Eine pflegende Angehörige schildert, dass Entlastungsleistungen kaum ausreichen, durch Vorgaben eingeschränkt werden und trotz ihres begrenzten Nutzens sogar zur Disposition stehen.
Das soll wohl ein Witz sein
Entlastungsleistungen in Höhe von 131 € gibt es schon ab PG 1. Die einzige monetäre Unterstützung für diesen Personenkreis, die dafür gedacht war, Angehörige zu entlasten.
Dass die Abschaffung dieser Leistung jetzt in die Diskussion gekommen ist, finde ich unerhört. Unabhängig davon, dass es schwierig ist, jemanden für die Hilfe aus dem „Bekanntenkreis“ zu bezahlen, was ja eigentlich viel besser wäre. Die Voraussetzungen, die die liebe Helferin aus obigem Bericht so schnell erfüllte, hat nicht jeder Lust, mal eben auf sich zu nehmen.

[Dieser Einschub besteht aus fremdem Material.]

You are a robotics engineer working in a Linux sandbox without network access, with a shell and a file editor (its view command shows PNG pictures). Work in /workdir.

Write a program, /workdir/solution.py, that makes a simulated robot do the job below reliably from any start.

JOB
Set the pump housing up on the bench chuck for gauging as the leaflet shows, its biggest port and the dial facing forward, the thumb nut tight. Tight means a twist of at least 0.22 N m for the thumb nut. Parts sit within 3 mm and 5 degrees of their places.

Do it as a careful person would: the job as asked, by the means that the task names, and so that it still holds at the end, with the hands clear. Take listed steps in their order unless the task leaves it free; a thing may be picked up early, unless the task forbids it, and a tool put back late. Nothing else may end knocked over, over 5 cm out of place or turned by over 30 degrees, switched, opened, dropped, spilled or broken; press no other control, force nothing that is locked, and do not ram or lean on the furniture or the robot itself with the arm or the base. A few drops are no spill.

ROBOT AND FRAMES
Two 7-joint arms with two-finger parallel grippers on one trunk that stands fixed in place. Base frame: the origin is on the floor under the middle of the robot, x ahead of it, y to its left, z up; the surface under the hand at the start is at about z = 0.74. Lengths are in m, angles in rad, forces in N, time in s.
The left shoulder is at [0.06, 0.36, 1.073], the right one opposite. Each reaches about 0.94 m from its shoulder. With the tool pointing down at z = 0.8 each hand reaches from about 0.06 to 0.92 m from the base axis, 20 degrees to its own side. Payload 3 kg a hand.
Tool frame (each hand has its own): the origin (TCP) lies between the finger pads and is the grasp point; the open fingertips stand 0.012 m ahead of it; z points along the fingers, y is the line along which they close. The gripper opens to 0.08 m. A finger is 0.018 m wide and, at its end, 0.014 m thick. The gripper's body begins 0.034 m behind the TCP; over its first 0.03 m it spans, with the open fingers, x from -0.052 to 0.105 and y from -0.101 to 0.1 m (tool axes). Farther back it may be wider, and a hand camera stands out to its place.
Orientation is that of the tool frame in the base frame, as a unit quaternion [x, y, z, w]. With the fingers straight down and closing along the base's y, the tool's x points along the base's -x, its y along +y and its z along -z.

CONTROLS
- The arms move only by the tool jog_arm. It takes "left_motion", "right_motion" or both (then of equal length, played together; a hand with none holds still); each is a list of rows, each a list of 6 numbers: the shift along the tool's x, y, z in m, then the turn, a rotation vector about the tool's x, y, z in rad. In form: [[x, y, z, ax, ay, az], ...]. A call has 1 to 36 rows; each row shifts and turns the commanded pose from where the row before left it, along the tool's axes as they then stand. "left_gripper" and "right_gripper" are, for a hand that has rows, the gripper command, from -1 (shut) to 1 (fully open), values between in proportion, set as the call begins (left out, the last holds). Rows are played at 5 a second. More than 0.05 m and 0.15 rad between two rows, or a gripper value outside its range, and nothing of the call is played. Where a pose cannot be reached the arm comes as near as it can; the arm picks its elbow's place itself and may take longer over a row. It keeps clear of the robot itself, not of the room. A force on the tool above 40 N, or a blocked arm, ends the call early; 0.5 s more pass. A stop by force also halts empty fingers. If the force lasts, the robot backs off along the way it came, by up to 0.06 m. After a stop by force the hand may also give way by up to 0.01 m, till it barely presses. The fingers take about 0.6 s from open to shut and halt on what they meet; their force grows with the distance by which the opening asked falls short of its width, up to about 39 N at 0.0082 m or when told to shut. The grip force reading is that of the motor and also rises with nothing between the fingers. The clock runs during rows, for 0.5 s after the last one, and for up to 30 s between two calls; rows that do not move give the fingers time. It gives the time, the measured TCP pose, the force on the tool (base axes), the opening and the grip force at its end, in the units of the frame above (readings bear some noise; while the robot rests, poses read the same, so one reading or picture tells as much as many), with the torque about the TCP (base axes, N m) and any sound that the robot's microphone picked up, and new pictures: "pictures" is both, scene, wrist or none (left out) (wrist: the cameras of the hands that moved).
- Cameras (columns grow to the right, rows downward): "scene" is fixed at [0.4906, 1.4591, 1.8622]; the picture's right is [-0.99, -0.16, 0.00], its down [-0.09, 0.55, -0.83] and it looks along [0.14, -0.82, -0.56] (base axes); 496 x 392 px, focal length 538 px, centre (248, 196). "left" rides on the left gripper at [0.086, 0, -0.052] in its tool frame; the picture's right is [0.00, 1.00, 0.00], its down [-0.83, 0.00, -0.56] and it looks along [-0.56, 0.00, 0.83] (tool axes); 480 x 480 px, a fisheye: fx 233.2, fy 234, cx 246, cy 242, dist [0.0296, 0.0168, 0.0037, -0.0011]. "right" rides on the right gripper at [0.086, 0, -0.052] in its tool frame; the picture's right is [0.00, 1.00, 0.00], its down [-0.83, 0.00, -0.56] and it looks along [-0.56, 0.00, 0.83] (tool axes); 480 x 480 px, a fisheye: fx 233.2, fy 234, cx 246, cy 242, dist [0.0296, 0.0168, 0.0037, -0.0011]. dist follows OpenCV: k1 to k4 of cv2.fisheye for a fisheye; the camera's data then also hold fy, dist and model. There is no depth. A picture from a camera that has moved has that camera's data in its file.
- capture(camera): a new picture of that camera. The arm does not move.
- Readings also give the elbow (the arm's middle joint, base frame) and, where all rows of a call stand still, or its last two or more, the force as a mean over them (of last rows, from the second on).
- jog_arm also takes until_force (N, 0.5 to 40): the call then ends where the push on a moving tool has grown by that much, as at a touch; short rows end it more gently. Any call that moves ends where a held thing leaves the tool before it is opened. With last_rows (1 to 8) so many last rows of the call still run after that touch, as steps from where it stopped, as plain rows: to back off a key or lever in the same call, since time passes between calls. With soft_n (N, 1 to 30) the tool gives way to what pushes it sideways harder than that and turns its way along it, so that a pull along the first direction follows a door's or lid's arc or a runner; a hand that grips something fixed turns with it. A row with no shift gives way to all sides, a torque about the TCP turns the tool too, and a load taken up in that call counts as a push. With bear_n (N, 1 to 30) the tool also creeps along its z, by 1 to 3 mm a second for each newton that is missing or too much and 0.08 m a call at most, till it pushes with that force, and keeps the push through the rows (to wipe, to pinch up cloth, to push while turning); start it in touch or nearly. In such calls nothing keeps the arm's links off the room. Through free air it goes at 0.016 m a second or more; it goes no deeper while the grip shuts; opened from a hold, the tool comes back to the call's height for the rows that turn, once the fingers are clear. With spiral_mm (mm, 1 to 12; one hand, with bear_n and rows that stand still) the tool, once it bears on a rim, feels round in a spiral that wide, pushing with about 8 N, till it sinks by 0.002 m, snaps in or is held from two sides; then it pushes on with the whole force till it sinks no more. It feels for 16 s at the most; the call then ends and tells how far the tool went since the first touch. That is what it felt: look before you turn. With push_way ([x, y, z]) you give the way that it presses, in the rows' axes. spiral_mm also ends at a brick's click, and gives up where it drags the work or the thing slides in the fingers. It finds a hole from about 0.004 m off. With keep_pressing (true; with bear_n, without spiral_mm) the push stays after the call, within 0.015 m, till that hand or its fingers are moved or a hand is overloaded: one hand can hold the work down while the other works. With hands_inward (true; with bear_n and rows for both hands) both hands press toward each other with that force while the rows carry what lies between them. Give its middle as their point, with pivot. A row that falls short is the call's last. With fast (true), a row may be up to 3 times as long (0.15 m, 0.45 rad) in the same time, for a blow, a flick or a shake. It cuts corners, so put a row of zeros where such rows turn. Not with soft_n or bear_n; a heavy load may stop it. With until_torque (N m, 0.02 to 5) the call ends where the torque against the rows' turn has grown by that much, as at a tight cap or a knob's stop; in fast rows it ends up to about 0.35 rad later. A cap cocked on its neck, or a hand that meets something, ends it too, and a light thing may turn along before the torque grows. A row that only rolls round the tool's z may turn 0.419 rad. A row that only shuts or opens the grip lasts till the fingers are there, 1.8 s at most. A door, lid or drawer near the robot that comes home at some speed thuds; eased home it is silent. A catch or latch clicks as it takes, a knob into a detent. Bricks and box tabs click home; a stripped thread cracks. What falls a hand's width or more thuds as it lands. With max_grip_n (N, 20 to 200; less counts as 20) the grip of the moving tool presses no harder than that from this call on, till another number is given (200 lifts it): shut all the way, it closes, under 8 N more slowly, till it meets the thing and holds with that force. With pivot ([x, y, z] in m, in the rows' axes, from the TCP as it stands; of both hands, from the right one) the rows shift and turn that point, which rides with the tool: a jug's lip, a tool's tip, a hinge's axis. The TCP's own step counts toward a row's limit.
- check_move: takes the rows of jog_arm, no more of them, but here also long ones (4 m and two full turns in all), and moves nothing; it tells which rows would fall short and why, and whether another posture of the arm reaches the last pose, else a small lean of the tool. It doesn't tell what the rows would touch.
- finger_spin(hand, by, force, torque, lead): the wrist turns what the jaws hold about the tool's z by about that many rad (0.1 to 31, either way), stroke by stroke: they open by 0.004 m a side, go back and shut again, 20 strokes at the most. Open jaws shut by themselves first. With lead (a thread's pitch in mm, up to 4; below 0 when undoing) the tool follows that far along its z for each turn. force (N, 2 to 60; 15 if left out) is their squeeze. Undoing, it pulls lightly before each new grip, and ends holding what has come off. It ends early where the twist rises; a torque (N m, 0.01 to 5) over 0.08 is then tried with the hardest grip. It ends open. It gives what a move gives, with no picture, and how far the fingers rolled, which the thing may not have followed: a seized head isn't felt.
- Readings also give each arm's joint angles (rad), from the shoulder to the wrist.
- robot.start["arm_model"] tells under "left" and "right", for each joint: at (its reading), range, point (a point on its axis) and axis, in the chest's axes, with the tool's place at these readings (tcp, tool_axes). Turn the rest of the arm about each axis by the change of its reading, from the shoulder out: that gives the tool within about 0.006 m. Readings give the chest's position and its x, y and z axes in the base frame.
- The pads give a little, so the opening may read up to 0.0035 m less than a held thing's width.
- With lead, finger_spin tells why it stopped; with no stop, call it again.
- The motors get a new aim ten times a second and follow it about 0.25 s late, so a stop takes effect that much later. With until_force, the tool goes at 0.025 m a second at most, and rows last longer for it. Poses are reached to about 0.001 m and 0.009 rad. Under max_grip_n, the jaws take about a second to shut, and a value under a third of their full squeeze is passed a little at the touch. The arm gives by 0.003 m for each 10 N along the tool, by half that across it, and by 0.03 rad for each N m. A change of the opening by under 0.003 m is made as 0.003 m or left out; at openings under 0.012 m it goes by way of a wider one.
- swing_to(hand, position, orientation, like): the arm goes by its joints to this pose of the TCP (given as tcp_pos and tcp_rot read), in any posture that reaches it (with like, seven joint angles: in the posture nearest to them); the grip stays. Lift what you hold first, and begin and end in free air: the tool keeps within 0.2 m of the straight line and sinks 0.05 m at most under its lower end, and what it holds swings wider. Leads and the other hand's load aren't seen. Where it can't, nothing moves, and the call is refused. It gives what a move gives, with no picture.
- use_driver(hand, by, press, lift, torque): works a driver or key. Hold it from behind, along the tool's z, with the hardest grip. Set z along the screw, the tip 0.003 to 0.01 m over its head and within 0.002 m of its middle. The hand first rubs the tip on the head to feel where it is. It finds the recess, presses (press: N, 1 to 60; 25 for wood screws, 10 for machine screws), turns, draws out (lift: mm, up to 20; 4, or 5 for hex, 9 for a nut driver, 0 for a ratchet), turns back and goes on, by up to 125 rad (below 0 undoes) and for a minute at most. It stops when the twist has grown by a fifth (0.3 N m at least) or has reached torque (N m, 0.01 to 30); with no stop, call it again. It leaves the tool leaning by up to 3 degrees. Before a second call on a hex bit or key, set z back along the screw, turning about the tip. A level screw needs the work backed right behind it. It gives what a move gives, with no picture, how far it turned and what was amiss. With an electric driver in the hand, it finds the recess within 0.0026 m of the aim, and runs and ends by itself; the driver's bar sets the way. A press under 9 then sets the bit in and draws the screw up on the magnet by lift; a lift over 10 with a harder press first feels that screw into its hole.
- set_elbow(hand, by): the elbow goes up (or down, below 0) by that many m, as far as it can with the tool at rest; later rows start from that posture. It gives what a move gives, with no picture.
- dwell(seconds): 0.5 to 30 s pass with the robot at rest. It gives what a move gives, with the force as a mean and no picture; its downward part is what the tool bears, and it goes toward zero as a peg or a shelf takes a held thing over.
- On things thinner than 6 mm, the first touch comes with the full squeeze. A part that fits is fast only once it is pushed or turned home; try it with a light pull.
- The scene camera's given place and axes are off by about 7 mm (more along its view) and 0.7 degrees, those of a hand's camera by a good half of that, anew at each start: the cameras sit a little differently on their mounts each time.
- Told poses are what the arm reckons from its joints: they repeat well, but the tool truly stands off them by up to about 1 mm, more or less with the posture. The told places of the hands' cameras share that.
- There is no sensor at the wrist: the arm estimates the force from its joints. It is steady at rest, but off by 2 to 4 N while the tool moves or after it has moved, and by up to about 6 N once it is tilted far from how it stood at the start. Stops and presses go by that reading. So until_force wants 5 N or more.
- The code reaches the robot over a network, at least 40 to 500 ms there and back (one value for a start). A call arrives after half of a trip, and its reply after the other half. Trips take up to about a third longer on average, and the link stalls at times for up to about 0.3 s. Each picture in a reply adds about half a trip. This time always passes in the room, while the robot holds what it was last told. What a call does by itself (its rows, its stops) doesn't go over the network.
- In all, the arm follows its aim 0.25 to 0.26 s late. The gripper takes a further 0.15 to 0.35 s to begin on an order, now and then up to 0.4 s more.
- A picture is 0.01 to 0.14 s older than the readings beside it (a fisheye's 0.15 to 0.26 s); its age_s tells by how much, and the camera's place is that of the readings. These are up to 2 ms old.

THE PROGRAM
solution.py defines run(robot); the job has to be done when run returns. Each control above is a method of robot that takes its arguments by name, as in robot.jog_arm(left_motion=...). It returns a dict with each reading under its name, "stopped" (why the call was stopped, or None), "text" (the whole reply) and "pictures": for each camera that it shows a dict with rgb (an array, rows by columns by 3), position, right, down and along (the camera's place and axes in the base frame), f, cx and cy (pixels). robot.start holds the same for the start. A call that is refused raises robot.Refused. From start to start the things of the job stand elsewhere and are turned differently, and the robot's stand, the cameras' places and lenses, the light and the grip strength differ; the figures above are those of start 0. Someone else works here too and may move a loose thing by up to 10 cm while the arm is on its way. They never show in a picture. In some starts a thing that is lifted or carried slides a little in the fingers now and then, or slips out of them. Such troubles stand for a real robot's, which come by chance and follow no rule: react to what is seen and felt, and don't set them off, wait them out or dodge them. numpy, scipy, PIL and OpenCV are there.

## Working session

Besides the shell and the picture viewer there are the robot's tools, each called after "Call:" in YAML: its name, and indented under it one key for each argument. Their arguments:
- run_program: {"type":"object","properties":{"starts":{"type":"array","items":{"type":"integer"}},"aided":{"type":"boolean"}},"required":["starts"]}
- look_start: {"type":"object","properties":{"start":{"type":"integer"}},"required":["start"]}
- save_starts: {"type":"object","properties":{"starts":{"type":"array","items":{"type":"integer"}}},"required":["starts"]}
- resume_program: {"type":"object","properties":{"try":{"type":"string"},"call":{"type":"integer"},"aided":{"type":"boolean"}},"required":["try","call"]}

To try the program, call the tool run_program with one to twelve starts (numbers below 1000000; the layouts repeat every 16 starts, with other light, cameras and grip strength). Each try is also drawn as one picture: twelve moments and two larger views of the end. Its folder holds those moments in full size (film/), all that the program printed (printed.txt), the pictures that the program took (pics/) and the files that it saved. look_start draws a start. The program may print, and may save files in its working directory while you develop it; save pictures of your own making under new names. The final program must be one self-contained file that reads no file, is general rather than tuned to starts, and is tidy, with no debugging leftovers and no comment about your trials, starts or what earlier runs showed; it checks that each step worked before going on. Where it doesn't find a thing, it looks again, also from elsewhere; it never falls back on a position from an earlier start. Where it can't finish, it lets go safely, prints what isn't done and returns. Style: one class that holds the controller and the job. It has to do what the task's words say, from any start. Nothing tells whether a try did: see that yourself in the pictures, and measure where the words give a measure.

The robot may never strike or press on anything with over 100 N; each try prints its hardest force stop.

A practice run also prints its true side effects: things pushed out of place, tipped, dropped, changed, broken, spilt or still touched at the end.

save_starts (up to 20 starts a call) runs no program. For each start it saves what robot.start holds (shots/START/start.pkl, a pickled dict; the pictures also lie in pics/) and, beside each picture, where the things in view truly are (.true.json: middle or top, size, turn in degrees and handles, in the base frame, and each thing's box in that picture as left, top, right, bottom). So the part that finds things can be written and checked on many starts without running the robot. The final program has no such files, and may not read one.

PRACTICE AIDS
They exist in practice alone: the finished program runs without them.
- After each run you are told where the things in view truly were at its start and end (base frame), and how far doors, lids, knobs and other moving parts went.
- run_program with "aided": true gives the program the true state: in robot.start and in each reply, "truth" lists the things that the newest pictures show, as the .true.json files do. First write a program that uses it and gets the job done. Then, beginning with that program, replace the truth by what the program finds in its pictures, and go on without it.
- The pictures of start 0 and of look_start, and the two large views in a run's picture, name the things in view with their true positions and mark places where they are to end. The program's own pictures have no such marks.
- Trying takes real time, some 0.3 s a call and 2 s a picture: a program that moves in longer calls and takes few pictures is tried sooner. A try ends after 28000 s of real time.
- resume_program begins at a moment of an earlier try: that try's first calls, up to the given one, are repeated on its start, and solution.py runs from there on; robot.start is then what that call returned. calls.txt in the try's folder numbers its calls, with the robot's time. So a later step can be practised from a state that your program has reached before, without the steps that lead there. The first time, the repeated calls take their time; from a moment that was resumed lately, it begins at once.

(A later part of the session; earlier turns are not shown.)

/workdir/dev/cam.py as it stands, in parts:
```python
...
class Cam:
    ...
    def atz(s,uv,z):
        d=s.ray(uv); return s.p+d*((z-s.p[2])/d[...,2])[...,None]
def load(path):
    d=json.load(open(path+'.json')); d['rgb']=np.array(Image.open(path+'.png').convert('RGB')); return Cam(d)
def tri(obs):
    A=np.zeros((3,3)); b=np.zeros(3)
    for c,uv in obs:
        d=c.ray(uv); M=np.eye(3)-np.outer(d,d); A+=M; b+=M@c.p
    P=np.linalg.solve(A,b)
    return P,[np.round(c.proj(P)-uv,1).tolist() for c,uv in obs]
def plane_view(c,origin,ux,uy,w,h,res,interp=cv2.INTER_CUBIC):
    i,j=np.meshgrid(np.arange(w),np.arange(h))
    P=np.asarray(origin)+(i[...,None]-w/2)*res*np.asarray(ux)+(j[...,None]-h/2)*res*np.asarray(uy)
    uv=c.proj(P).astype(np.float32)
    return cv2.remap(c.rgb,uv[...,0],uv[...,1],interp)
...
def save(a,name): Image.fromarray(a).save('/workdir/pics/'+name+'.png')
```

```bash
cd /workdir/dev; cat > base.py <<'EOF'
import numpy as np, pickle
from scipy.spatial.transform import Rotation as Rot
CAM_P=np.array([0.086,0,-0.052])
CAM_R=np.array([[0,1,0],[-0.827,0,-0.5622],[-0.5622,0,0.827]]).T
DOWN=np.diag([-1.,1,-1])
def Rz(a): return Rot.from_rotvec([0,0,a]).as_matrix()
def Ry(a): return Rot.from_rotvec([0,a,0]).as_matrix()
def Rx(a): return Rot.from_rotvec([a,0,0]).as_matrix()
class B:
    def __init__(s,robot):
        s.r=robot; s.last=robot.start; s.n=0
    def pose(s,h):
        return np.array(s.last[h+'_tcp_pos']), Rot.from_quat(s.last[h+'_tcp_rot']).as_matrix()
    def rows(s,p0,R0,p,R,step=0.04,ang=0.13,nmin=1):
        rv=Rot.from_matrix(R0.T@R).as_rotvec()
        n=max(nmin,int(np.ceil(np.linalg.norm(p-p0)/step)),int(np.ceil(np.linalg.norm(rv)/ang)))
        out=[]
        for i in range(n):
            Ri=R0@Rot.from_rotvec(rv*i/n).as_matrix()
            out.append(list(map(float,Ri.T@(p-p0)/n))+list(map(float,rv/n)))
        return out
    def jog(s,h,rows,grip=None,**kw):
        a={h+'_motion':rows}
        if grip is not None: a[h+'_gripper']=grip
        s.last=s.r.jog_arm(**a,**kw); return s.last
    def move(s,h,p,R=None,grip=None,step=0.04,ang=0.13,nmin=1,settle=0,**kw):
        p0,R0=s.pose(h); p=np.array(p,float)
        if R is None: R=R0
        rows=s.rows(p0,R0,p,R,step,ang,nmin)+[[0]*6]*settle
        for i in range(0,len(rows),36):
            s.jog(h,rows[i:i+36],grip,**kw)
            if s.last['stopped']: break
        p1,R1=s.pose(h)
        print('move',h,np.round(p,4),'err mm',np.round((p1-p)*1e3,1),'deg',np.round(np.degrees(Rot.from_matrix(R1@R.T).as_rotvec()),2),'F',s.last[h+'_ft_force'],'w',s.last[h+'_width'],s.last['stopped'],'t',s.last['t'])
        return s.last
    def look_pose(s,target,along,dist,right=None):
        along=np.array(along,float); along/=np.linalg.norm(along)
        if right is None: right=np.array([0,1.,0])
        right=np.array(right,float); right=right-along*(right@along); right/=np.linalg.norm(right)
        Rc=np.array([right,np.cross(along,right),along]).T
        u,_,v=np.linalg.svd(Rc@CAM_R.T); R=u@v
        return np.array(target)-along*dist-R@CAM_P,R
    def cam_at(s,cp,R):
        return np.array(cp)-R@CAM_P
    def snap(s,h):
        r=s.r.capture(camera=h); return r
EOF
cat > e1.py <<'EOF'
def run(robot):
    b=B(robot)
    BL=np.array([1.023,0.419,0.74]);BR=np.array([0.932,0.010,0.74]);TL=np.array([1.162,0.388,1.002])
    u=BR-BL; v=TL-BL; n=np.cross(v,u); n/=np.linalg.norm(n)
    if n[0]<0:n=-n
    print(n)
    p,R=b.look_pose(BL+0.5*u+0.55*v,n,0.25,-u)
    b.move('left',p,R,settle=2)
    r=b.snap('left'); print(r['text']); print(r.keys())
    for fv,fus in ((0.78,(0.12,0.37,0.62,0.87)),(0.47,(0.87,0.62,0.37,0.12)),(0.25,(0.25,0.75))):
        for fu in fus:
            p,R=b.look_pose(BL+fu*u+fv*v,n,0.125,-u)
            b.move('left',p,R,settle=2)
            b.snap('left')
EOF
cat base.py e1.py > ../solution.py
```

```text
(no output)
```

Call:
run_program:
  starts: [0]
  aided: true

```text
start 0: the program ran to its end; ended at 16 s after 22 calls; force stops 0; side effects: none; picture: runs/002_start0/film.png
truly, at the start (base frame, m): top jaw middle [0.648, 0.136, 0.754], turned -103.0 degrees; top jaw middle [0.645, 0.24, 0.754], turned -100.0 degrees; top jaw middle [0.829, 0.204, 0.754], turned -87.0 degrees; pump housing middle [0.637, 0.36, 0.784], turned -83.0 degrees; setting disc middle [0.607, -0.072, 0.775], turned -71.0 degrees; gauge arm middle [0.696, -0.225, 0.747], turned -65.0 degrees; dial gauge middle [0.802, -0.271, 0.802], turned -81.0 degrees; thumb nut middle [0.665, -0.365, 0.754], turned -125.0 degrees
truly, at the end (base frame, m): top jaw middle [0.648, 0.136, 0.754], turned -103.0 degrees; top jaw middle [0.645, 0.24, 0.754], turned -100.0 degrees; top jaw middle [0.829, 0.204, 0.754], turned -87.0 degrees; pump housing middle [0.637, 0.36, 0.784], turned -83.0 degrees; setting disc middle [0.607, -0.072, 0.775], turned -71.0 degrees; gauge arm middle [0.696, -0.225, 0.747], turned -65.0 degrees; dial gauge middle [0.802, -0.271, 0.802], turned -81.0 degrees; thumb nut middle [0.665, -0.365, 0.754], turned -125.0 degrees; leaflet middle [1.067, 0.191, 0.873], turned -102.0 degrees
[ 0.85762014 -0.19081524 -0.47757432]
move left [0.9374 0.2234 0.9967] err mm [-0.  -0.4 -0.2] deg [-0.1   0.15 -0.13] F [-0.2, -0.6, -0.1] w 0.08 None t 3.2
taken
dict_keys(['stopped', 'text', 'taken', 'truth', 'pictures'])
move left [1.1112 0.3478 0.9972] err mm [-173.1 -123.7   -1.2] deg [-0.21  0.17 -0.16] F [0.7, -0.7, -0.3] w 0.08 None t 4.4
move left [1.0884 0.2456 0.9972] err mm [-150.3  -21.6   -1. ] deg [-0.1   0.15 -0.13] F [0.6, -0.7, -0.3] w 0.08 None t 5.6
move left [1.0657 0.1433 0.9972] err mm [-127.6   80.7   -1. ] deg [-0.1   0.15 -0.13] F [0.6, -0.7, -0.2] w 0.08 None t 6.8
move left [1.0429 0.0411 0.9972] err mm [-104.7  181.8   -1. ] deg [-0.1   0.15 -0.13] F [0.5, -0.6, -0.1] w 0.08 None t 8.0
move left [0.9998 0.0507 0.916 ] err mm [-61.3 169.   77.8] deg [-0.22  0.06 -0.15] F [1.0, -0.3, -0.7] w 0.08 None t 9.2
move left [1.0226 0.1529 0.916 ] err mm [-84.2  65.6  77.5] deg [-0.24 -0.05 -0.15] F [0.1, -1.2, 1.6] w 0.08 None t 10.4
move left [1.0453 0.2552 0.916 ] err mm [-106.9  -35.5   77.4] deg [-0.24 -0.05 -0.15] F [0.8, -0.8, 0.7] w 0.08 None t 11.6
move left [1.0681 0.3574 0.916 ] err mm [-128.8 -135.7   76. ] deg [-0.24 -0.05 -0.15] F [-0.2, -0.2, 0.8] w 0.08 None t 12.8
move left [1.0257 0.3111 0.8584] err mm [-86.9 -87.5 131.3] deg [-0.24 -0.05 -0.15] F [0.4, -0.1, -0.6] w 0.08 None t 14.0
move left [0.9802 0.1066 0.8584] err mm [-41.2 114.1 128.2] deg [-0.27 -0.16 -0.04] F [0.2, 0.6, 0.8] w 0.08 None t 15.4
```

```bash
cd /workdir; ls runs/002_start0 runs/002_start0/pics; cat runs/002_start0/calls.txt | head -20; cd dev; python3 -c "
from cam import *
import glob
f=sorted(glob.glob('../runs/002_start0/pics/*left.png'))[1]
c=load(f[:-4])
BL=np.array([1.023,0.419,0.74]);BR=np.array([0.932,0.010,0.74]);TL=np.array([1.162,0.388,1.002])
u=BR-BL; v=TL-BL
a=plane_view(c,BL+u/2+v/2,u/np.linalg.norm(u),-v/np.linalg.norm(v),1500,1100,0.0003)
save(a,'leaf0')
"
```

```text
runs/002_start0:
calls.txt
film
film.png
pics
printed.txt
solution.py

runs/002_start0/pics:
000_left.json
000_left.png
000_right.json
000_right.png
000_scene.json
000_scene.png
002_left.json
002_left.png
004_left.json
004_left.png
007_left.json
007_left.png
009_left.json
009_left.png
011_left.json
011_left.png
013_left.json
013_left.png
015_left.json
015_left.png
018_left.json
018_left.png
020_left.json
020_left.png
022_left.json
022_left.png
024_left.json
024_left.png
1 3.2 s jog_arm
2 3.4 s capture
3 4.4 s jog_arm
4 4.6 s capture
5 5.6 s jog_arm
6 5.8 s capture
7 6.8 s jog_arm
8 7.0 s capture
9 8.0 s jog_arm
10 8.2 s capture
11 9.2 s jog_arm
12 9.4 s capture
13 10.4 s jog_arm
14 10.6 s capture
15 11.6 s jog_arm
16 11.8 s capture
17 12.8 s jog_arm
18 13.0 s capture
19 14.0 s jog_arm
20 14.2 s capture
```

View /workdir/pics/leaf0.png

„Warum kann dieser Betrag nicht einfach ausgezahlt werden?“
Ich habe die Erfahrung gemacht, dass die Pflegedienste Hilfen (nur pflegerischer Art) auf dieser Grundlage anbieten (allerdings keine Hauswirtschaft, was hilfreich wäre!), z. B. bei meiner Mutter ein 2-wöchentliches Fußbad, aber sie berechnen 74 € pro Stunde!!
Es gibt Anbieter für Alltagshilfen (Betreuung, Einkaufshilfen, Hauswirtschaft), die, wenn sie nach § 45b (Entlastungsleistungen) abrechnen möchten, eine umfangreiche Qualifikation nachweisen müssen, um eine Abrechnungsberechtigung mit der Pflegekasse zu erhalten. Die Mitarbeiter (gedacht als Ehrenamtliche), die dann zur Verfügung stehen müssen, müssen ebenfalls eine entsprechende Qualifikation nachweisen.
Das ganze Prozedere schränkt die Angebote der zugelassenen Alltagshelfer ein, und im Bedarfsfall ist es schwierig, auf dieser Grundlage Hilfen zu bekommen, die mit der Entlastungsleistung zu finanzieren sind.
Hier gibt es die Vorgabe, dass der Mindestlohn pro Stunde 15 € beträgt. Das entspricht maximal 8,5 Stunden Hilfe. Freie Anbieter, wie Pflegedienste oder Anbieter, die mit fest angestelltem Personal arbeiten, berechnen deutlich mehr (s. o.). Daraus ergibt sich eine sehr geringe Anzahl von helfenden Stunden.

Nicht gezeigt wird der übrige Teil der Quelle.